During the nine months ended March 31, 2024, we recorded depreciation and amortization of $5.03 million, of which $3.40 million was attributable to the depreciation and amortization of real estate and intangible assets of our seven commercial properties (Satellite Place Office Building, First & Main Office Building, 1300 Main Office Building, Woodland Corporate Center Office Building, Main Street West Office Building, 220 Campus Lane Office Building and Green Valley Executive Center Office Building) and $1.63 million was attributable to our four residential properties (Commodore Apartments, The Park View, Hollywood Apartments, and Shoreline Apartments). During the nine months ended March 31, 2023, we recorded depreciation and amortization of $3.74 million, of which $2.02 million was attributable to the depreciation and amortization of real estate and intangible assets of our five commercial properties (Satellite Place Office Building, First & Main Office Building, 1300 Main Office Building, Main Street West Office Building and Woodland Corporate Center Office Building) and $1.72 million was attributable to our four residential properties (Commodore Apartments, The Park View, Hollywood Apartments, and Shoreline Apartments). The increase in total depreciation and amortization of $1.29 million during the nine months ended March 31, 2024 was due to the acquisitions of two new office buildings (220 Campus Lane Office Building and Green Valley Executive Center Office Building) since March 31, 2023. The sale of Addison Corporate Center in June 2023, which was previously held for sale and not depreciated, did not contribute to the overall increase.

Interest expense:

Interest expense for the nine months ended March 31, 2024 was $4.38 million, of which $2.06 million was incurred on the notes payable associated with our six commercial properties (First & Main Office Building, 1300 Main Office Building, Woodland Corporate Center Office Building, Main Street West Office Building, 220 Campus Lane Office Building and Green Valley Executive Center Office Building) and $2.32 million was incurred on the mortgage notes payable associated with our five residential properties (Commodore Apartments, The Park View, Hollywood Apartments, Shoreline Apartments and Campus Lane Residential). Interest expense for the nine months ended March 31, 2023 was $5.17 million, of which $2.90 million was incurred on the notes payable associated with our five commercial properties (Addison Corporate Center, First & Main Office Building, 1300 Main Office Building, Main Street West Office Building and Woodland Corporate Center Office Building) and $2.27 million was incurred on the mortgage notes payable associated our four residential properties (Commodore Apartments, The Park View, Hollywood Apartments, and Shoreline Apartments). The total decrease of $0.79 million in interest expense during the nine months ended March 31, 2024, was primarily due to the settlement of the Addison Property Owner debt after the sale of Addison Corporate Center in June 2023.

Other operating expenses:

Other operating expenses include professional fees, directors’ fees, printing and mailing expenses, and other general and administrative expenses. Other operating expenses for the nine months ended March 31, 2024 and 2023, were $1.40 million and $1.13 million, respectively. The increase in other operating expenses was mainly due to the acquisition of two commercial properties (220 Campus Lane Office Building and Green Valley Executive Center Office Building ) since March 31, 2023 resulting in a higher amount of general and administrative operating expenses during the nine months ended March 31, 2024.

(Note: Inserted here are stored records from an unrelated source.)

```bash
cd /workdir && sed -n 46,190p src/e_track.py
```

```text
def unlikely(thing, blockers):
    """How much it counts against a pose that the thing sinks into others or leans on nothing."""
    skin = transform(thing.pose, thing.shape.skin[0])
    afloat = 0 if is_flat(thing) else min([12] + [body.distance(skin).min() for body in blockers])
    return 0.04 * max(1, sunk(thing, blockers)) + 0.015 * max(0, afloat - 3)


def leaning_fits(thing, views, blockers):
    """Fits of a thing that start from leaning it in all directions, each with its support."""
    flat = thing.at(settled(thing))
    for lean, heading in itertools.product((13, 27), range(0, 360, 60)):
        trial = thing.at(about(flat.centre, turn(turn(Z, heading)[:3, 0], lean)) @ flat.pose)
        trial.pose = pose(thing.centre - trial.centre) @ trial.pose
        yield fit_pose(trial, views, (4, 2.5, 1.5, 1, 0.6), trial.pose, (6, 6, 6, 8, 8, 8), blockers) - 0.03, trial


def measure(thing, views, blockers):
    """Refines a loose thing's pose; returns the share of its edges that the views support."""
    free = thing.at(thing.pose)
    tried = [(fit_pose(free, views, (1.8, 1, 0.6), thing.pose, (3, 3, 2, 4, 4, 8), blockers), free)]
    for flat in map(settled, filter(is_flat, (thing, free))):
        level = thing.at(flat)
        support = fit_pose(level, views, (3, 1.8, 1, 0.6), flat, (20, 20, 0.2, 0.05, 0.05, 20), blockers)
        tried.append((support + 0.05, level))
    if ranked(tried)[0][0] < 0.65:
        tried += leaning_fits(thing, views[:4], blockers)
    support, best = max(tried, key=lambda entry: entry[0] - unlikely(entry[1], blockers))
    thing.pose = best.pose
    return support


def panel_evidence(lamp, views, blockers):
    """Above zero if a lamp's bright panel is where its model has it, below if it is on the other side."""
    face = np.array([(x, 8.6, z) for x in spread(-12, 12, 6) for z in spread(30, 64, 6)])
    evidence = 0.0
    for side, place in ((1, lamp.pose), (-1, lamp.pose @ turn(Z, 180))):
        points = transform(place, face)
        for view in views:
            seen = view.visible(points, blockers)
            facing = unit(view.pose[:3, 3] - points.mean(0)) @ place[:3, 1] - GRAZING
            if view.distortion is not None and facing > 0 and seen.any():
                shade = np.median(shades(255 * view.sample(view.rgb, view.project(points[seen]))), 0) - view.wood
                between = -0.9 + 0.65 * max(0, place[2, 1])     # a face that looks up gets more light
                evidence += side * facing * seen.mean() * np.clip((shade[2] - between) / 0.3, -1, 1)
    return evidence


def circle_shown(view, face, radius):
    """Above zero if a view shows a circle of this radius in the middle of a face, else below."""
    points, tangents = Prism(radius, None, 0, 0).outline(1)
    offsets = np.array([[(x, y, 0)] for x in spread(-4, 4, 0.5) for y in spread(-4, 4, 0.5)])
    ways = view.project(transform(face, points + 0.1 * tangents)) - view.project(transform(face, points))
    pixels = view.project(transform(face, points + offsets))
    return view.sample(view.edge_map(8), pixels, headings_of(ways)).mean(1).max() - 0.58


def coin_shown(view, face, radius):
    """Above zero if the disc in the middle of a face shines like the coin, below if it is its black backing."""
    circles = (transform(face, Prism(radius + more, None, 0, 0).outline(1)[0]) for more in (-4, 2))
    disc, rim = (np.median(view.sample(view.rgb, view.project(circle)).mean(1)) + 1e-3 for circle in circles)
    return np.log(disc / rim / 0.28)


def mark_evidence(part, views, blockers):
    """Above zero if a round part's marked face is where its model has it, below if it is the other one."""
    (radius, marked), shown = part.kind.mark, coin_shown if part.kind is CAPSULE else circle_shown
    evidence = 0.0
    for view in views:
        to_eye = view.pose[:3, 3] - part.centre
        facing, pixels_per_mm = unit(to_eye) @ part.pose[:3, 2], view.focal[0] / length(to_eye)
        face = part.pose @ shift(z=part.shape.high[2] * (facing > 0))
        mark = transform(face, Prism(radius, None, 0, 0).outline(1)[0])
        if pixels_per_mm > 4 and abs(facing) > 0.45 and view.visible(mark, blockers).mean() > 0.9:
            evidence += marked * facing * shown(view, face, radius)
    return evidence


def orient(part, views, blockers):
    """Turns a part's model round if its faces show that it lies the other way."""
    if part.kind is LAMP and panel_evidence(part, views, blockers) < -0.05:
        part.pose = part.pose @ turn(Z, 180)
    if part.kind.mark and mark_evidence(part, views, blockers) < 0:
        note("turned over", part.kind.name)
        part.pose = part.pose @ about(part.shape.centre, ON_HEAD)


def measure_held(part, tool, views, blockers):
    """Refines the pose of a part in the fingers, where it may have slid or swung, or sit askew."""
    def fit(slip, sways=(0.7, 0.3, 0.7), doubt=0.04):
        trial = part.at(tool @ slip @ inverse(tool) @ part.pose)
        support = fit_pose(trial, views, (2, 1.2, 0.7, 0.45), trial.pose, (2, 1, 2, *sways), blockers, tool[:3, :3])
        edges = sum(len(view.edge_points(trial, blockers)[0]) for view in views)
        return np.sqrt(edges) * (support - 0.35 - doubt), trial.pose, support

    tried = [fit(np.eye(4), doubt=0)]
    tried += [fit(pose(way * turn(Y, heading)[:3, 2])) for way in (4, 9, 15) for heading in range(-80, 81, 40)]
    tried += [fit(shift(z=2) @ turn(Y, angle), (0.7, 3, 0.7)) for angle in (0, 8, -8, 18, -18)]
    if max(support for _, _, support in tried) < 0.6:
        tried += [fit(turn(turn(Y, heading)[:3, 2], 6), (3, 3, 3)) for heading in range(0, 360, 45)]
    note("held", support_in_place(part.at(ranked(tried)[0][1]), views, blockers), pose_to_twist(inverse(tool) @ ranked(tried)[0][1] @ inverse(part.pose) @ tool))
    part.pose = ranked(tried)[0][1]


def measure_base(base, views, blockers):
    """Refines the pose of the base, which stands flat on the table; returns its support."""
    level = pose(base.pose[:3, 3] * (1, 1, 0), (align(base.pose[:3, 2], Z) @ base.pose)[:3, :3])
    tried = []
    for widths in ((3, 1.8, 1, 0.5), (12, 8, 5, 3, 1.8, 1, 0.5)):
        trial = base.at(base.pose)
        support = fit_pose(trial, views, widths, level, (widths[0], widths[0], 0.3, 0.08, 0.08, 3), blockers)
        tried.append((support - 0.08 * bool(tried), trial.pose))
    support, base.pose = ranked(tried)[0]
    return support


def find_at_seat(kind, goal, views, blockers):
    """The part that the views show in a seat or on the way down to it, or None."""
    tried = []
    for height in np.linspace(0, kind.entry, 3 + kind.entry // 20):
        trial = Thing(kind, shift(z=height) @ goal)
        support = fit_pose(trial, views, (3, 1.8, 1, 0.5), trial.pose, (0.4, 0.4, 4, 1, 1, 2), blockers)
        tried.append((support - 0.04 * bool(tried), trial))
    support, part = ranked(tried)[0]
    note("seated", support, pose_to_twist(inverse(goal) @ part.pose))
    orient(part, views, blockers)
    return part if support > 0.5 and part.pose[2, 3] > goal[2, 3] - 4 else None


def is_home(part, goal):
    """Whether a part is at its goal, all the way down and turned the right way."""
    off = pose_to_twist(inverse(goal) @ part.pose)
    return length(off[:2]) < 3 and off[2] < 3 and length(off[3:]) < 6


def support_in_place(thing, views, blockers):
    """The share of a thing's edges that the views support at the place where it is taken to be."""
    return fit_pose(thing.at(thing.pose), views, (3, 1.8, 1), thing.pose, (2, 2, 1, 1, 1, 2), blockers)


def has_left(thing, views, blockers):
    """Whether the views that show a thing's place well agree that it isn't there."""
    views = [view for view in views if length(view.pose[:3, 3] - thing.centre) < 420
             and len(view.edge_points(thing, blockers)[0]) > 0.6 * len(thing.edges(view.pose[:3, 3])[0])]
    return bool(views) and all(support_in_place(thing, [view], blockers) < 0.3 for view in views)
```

Net realized gain (loss) on sale of investments:

During the nine months ended March 31, 2024, we recorded a net realized loss on investments of $1.55 million as compared to $0.83 million net realized gain during the nine months ended March 31, 2023. Total net realized loss for the nine months ended March 31, 2024, was realized from a limited partnership interest write-off (BP 3 affiliates) with a realized loss of $1.67 million offset by the sale of three non-traded REIT securities with a realized gain of $0.12 million. The total net realized gain for the nine months ended March 31, 2023, was realized from sale of a publicly traded REIT security with realized gain of $0.01 million, six non-traded REIT securities with a total realized gain of $0.44 million, a limited partnership interest with realized gains of $0.33 million and an investment trust of $0.05 million.

Net unrealized gain (loss) on investments:

During the nine months ended March 31, 2024, we recorded a net unrealized loss of $0.66 million, which was net of a $2.44 million unrealized loss reclassification adjustment. The reclassification adjustments are the accumulated unrealized gains or losses as of the end of the prior period that are realized during the current period. Accordingly, the net unrealized loss excluding the reclassification adjustment for the nine months ended March 31, 2024 was $3.10 million, which resulted from fair value depreciations of $0.65 million from general partnership interests, $1.31 million from non-traded REIT securities and $1.14 million from limited partnership interests.

During the nine months ended March 31, 2023, we recorded a net unrealized loss of $9.22 million, which was net of a $8.44 million of unrealized gains reclassification adjustment. The reclassification adjustments are the accumulated unrealized gains or losses as of the end of the prior period that are realized during the current period. Accordingly, the net unrealized gains excluding the reclassification adjustment for the nine months ended March 31, 2023, were $0.78 million, which resulted from fair value appreciations of $0.42 million from general partnership interests and fair value depreciations of $0.90 million from non-traded REIT securities and $0.30 million from limited partnership interests.

Income tax provision (benefit):

Income tax provision for nine months ended March 31, 2024, and 2023 are discussed above under the three months ended section.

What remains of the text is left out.